KAZAN, Russia -- The management of a supermarket chain in Russia's Tatarstan region has apologized for offering a cutting board decorated with a photo montage of U.S. President Barack Obama in the company of two anthropomorphized chimpanzees.
"We apologize for what happened," the management of the Bakhetle supermarket chain said in a written statement on December 10. "This is the first time we have encountered such a situation and so our staff was not prepared for it. We regret that this product ended up on the shelves of our store."
The decorative cutting board included the offending image and a 2016 calendar.
The company's statement, however, does not acknowledge the racist overtones of the design, merely saying it is "unacceptable to use a retail space as the scene of a political provocation."
The incident provoked something of an Internet sensation after U.S. Embassy spokesman Will Stevens on December 9 posted a photograph of the cutting board on his Twitter account with the comment: "Disgusting to see that such blatant #racism has a place on Russian store shelves."
The cutting boards were produced by a St. Petersburg company called Evrostil. In an interview with RFE/RL, Evrostil commercial director Kirill Naumenko said he did not know it was Obama pictured in the caricature that they found on the Internet. He said the intent of the designer was to illustrate "that humans evolved from monkeys."
Naumenko declined to say how many of the boards had been produced, but said they had been distributed across Russia and that only a handful remained in Evrostil's possession.
As tensions between Russia and the United States have intensified in recent months, Obama has come under considerable criticism and personal attack in Russia. Some of that criticism has been explicitly racist.

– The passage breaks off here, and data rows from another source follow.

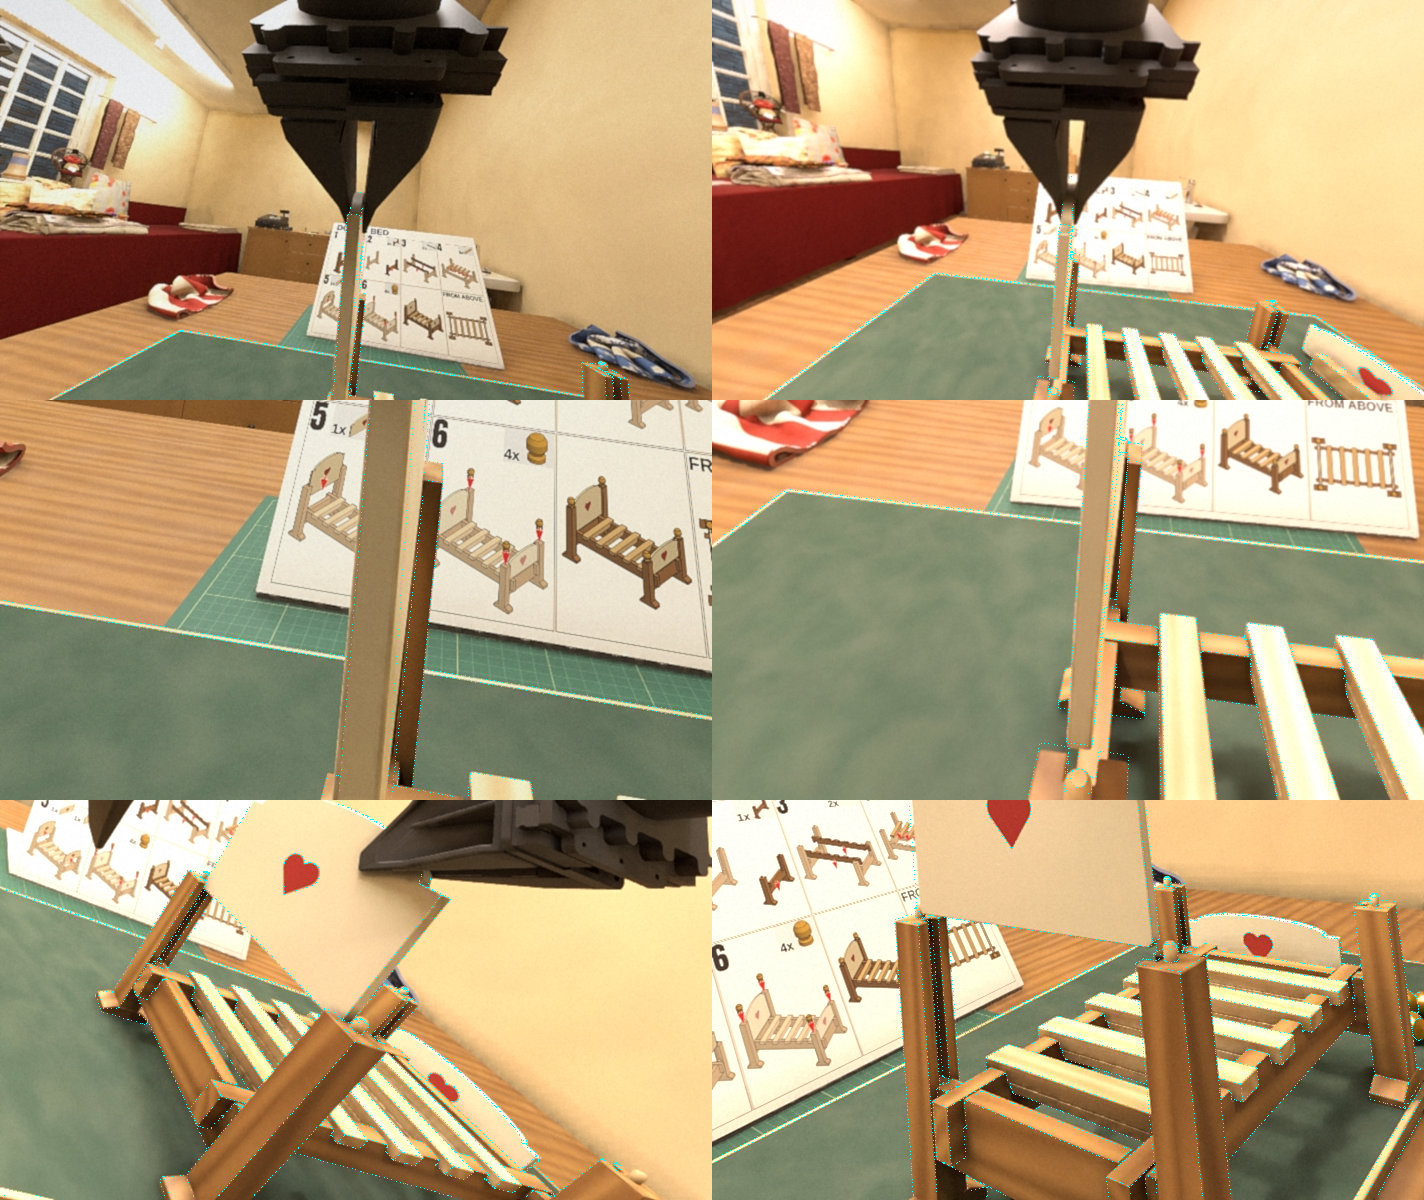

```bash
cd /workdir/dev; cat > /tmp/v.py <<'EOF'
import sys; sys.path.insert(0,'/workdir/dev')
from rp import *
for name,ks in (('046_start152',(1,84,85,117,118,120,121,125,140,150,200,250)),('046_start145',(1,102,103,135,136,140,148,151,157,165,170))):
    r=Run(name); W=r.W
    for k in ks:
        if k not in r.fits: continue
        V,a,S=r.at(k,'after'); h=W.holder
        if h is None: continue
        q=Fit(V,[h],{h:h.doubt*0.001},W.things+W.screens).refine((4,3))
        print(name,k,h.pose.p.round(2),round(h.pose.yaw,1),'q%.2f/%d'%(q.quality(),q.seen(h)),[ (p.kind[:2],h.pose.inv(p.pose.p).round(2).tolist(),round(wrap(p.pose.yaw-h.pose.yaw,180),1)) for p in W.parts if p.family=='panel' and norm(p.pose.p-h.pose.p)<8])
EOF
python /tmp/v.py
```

In August 2014, a laser projection was broadcast on the facade of the U.S. Embassy in Moscow showing Obama eating a banana. On the popular Russian social-media site VKontakte, there is a group called "Monkey Obama" that regularly features racist posts.
When a VKontakte page devoted to life in Kazan posted the story of the racist cutting board, it was quickly decorated with racist comments, including people asking which one was Obama and one that said, "Why should we apologize to monkeys?"